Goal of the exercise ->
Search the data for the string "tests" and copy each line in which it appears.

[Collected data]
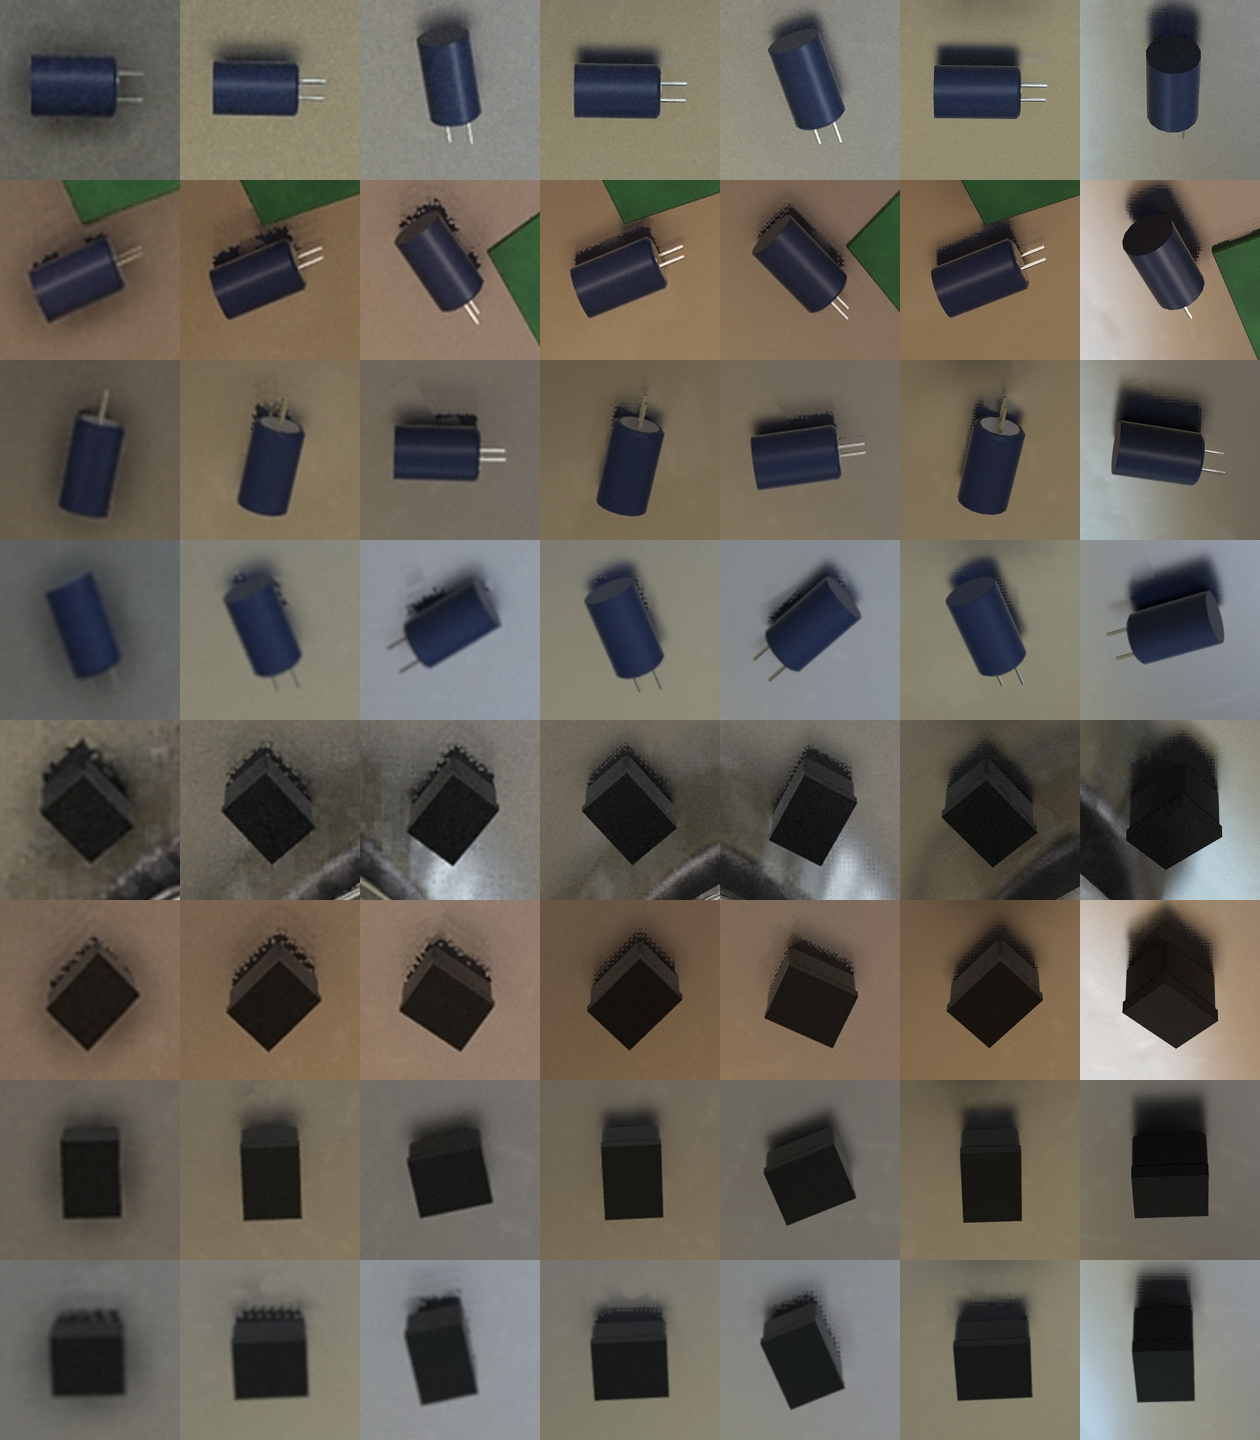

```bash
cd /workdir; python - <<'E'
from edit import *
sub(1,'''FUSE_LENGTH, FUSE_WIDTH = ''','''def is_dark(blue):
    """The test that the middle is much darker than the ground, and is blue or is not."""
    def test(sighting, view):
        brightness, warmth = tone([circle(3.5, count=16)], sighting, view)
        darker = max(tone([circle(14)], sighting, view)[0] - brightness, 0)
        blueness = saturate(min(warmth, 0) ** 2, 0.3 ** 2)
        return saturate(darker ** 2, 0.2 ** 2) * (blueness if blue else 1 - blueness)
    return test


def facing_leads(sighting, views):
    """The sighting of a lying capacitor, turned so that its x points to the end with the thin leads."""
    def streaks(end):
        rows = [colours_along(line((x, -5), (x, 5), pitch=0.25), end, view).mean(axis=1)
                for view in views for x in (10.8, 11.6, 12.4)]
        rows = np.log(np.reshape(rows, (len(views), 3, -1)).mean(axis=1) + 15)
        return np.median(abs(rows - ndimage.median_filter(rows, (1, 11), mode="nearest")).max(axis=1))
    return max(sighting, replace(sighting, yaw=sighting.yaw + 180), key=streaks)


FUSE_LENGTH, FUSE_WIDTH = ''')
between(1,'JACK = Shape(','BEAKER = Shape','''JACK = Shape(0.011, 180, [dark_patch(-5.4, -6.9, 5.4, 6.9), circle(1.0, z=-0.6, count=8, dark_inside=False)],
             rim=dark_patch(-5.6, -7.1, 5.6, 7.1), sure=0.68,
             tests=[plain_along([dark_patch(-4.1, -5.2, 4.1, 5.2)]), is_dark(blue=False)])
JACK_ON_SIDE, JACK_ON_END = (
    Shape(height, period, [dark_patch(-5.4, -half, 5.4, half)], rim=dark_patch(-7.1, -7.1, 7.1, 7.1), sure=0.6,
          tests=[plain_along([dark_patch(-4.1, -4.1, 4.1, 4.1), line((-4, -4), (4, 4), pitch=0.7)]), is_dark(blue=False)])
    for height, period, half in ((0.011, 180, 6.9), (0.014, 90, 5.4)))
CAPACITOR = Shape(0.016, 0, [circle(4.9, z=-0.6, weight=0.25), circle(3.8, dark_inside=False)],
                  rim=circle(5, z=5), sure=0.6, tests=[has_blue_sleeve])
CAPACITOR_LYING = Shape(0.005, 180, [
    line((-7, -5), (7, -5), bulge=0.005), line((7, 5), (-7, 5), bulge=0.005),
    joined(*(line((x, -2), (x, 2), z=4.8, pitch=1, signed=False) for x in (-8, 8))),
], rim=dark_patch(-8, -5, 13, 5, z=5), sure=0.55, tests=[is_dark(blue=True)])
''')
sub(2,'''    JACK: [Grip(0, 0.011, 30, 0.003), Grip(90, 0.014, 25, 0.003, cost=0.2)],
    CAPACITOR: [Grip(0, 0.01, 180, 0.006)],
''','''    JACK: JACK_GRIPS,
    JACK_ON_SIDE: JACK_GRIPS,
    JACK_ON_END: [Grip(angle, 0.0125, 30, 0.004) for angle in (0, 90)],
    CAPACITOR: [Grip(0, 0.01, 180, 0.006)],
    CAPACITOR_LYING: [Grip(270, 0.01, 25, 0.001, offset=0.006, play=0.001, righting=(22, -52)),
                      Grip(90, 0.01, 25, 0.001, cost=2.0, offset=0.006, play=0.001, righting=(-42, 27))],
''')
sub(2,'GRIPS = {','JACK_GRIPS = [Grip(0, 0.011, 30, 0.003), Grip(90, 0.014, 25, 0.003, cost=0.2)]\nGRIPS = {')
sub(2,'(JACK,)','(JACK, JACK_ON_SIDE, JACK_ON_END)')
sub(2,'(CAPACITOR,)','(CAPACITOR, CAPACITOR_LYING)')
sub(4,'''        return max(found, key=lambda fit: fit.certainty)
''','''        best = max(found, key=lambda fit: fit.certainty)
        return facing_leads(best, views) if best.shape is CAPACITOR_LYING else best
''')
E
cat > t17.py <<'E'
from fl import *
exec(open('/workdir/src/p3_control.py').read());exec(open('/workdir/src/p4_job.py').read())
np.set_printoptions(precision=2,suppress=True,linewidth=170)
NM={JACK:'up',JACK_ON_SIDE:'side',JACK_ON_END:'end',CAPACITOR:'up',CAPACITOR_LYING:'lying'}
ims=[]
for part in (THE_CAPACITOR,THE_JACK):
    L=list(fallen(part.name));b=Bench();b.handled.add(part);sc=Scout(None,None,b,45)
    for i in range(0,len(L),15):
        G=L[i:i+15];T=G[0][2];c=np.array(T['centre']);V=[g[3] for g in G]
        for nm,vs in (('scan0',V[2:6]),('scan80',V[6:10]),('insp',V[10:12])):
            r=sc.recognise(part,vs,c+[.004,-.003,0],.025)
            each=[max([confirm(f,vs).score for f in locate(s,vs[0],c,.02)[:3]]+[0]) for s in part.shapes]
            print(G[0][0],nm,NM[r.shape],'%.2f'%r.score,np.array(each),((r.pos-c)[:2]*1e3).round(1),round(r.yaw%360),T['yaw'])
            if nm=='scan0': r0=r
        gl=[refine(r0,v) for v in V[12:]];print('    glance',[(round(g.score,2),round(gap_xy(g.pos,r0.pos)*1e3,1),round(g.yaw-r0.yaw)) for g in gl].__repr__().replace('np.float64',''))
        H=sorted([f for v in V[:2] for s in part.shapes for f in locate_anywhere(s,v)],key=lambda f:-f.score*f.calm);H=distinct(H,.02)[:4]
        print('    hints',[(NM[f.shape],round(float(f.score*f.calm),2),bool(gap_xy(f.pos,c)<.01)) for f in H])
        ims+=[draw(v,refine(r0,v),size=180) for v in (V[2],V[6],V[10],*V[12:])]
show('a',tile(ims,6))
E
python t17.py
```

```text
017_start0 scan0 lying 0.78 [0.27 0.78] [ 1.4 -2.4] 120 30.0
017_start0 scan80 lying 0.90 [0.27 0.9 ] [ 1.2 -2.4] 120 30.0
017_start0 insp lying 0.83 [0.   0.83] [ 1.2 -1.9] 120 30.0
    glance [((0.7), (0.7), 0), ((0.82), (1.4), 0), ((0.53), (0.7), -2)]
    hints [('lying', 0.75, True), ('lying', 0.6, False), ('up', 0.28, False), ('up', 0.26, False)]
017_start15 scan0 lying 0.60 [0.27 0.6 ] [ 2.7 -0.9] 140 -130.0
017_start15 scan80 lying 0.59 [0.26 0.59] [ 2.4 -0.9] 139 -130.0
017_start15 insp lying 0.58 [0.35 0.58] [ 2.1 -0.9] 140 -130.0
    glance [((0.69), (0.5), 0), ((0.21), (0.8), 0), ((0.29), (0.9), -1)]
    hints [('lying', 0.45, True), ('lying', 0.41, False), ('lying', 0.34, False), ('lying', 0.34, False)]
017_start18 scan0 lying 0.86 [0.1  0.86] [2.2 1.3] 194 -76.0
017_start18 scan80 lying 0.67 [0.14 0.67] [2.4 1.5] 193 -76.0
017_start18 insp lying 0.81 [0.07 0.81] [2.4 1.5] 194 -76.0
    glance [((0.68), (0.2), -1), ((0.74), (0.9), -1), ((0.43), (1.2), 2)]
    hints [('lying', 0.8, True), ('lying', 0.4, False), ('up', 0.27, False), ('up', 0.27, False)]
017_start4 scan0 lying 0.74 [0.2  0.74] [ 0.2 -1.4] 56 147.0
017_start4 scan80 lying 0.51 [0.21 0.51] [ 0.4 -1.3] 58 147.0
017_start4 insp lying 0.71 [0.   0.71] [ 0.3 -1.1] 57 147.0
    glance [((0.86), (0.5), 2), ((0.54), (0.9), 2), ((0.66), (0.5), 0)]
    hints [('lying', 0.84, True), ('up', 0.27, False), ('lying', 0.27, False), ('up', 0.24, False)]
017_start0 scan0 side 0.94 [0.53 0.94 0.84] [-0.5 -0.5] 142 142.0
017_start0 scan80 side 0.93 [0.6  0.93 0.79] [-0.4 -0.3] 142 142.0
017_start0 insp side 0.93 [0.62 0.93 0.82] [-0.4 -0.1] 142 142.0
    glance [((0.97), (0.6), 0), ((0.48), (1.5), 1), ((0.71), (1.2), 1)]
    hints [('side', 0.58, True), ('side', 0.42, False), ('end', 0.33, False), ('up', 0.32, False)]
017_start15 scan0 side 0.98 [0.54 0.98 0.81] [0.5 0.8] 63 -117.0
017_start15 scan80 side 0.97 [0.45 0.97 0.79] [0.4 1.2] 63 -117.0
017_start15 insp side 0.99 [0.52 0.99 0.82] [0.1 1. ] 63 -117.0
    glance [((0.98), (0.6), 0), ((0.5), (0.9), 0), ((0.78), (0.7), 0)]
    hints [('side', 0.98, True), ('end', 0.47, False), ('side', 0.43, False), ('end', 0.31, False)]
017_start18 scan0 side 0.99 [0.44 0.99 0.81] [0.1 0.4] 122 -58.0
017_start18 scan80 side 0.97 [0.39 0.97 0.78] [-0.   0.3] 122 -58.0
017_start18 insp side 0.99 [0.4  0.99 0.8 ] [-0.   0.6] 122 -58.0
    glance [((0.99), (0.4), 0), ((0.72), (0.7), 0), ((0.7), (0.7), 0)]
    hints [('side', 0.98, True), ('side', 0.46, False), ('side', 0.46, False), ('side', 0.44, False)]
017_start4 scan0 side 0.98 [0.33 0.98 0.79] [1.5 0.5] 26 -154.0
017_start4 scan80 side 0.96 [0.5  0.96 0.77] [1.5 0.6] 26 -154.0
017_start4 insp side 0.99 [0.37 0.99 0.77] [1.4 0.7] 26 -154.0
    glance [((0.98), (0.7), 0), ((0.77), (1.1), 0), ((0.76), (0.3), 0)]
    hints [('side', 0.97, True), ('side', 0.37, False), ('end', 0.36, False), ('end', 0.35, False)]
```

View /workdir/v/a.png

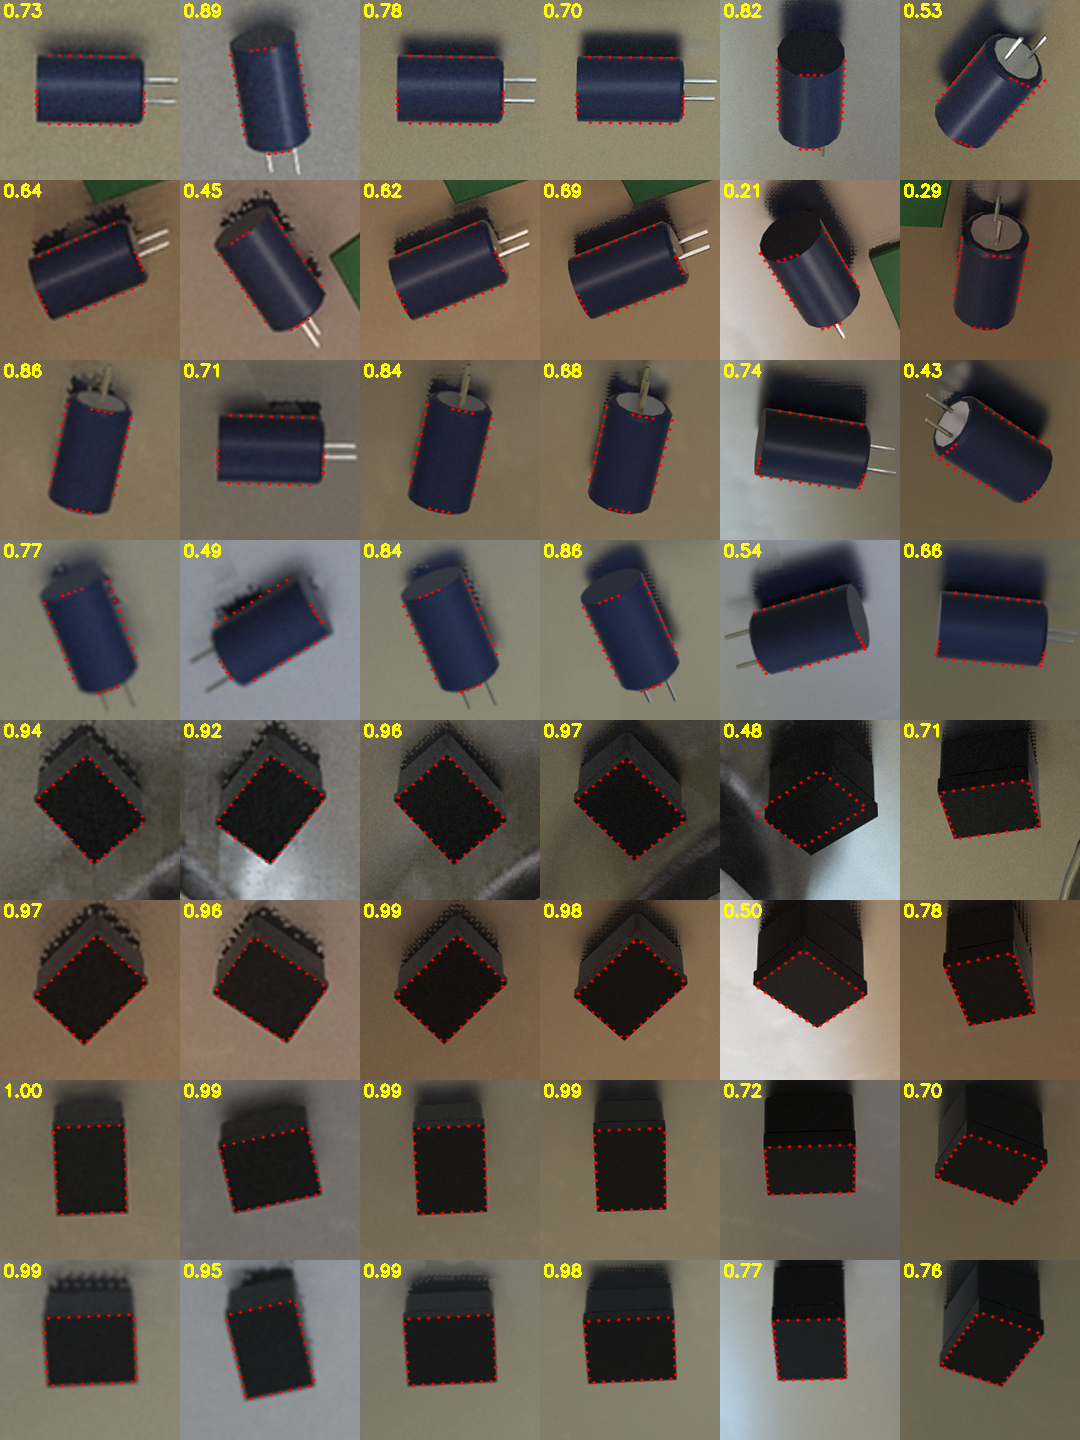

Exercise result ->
             tests=[plain_along([dark_patch(-4.1, -5.2, 4.1, 5.2)]), is_dark(blue=False)])
          tests=[plain_along([dark_patch(-4.1, -4.1, 4.1, 4.1), line((-4, -4), (4, 4), pitch=0.7)]), is_dark(blue=False)])
                  rim=circle(5, z=5), sure=0.6, tests=[has_blue_sleeve])
], rim=dark_patch(-8, -5, 13, 5, z=5), sure=0.55, tests=[is_dark(blue=True)])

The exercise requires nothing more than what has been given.